L.M. —¿Qué hacemos mañana al despertar?

G.K.C. —Tres cosas: agradecer, obedecer, reír. Agradezcan por estar vivos y no ser ustedes mismos el centro del cosmos. Obedezcan a la verdad que ya conocen, no esperen una notificación. Y rían: rían de la solemnidad de los tiranos, de la grandilocuencia de los expertos, de la miseria de sus propias vanidades. El demonio no soporta la risa porque le recuerda que es pequeño.

L.M. —¿Nos perdona, entonces?

G.K.C. —No vine a perdonar: vine a suplicar que se dejen perdonar. La misericordia es un océano; solo los orgullosos mueren de sed en la playa. Su siglo está exhausto de opciones y sediento de absolución. No necesitan más alternativas; necesitan más altares.

L.M. —Déjenos su testamento, una última voluntad.

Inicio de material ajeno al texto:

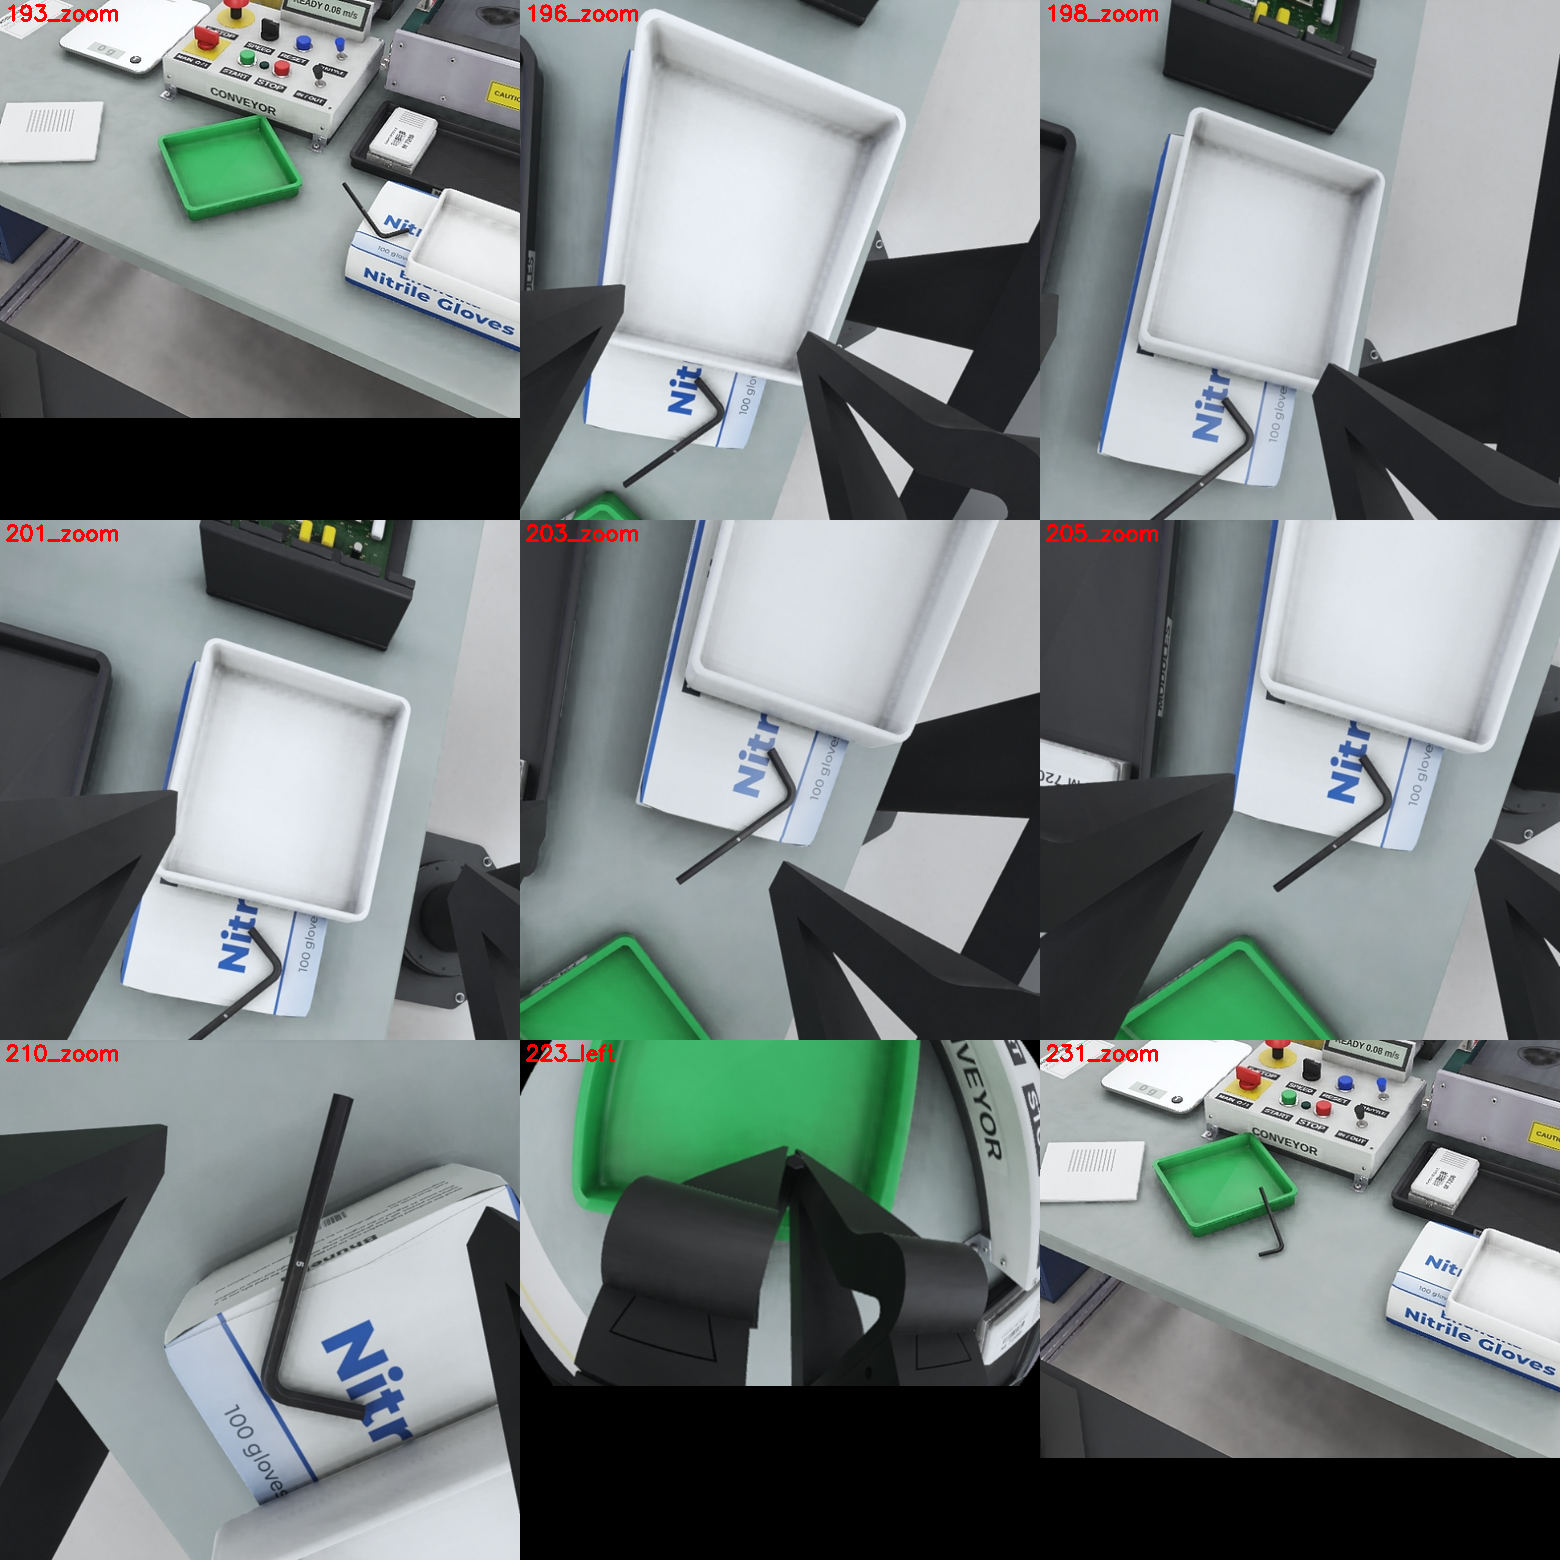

G.K.C. —Dejo mi bastón para apartar los ídolos, mi copa de jerez para brindar por la cordura y mis paradojas para que no olviden que la verdad es más divertida que la mentira. Dejo un mapa con cuatro puntos cardinales: hogar, altar, escuela y plaza. Si pierden uno, perderán los cuatro. Y dejo, sobre todo, mi risa: llévenla como espada y como escudo.

L.M. —¿Y el epitafio?

G.K.C. —Escriban: “Aquí yace un hombre que se rió de sí mismo para poder arrodillarse sin caerse”. Si quieren añadir algo, pongan: “Nos dijo que lo que estaba mal en el mundo era no preguntarnos qué está bien, y que lo que está bien empieza por dar gracias”.

Silencio.
Las pantallas siguen encendidas, pero la biblioteca parece más antigua y más joven a la vez. Una campana —¿de dónde?— suena lejana. El humo de pipa dibuja una puerta: detrás, una luz ordinaria, doméstica, de cocina encendida. L.M. intenta hablar, pero el inglés enorme ya no está. Solo queda un olor a madera y a vino, y la sensación inmensa de que la realidad —esa vieja reina— ha vuelto a sentarse en su trono.

L.M. —Señor Chesterton…
La palabra no encuentra a su dueño y, por primera vez en años, no hace falta.
El entrevistador toma aire, se persigna sin darse cuenta, guarda el teléfono y camina hacia la calle, donde la lluvia tiene un brillo nuevo, como si cada gota fuera una pequeña verdad cayendo del cielo.